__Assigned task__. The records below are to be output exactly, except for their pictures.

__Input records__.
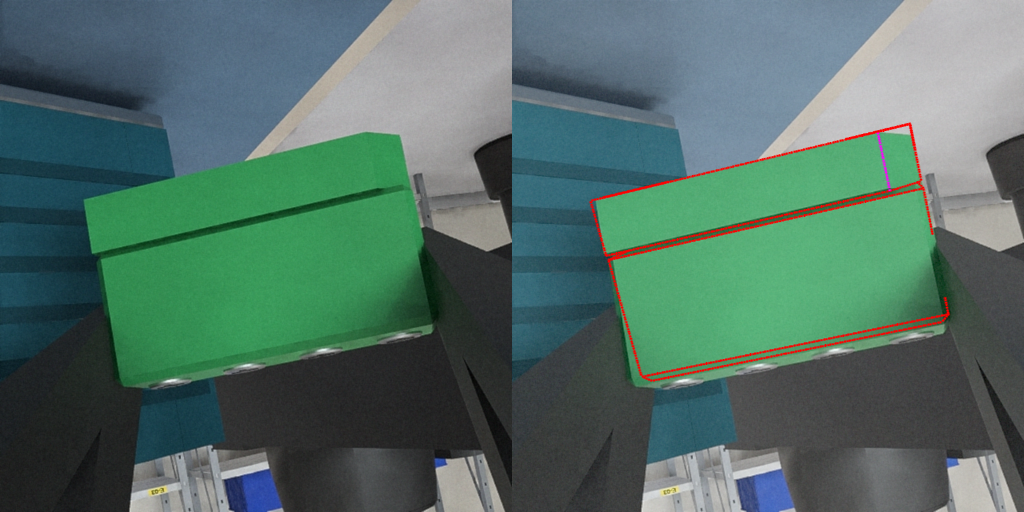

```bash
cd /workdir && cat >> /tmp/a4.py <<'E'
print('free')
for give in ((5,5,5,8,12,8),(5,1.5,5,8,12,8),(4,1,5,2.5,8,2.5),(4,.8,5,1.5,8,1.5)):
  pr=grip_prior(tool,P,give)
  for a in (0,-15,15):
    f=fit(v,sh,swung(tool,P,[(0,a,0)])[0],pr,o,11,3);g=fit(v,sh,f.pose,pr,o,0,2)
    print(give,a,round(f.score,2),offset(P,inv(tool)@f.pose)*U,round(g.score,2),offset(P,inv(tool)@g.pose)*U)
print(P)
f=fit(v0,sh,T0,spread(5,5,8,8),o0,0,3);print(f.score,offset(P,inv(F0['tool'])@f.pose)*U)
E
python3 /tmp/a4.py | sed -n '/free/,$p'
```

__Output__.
```bash
cd /workdir && cat >> /tmp/a4.py <<'E'
print('free')
for give in ((5,5,5,8,12,8),(5,1.5,5,8,12,8),(4,1,5,2.5,8,2.5),(4,.8,5,1.5,8,1.5)):
  pr=grip_prior(tool,P,give)
  for a in (0,-15,15):
    f=fit(v,sh,swung(tool,P,[(0,a,0)])[0],pr,o,11,3);g=fit(v,sh,f.pose,pr,o,0,2)
    print(give,a,round(f.score,2),offset(P,inv(tool)@f.pose)*U,round(g.score,2),offset(P,inv(tool)@g.pose)*U)
print(P)
f=fit(v0,sh,T0,spread(5,5,8,8),o0,0,3);print(f.score,offset(P,inv(F0['tool'])@f.pose)*U)
E
python3 /tmp/a4.py | sed -n '/free/,$p'
```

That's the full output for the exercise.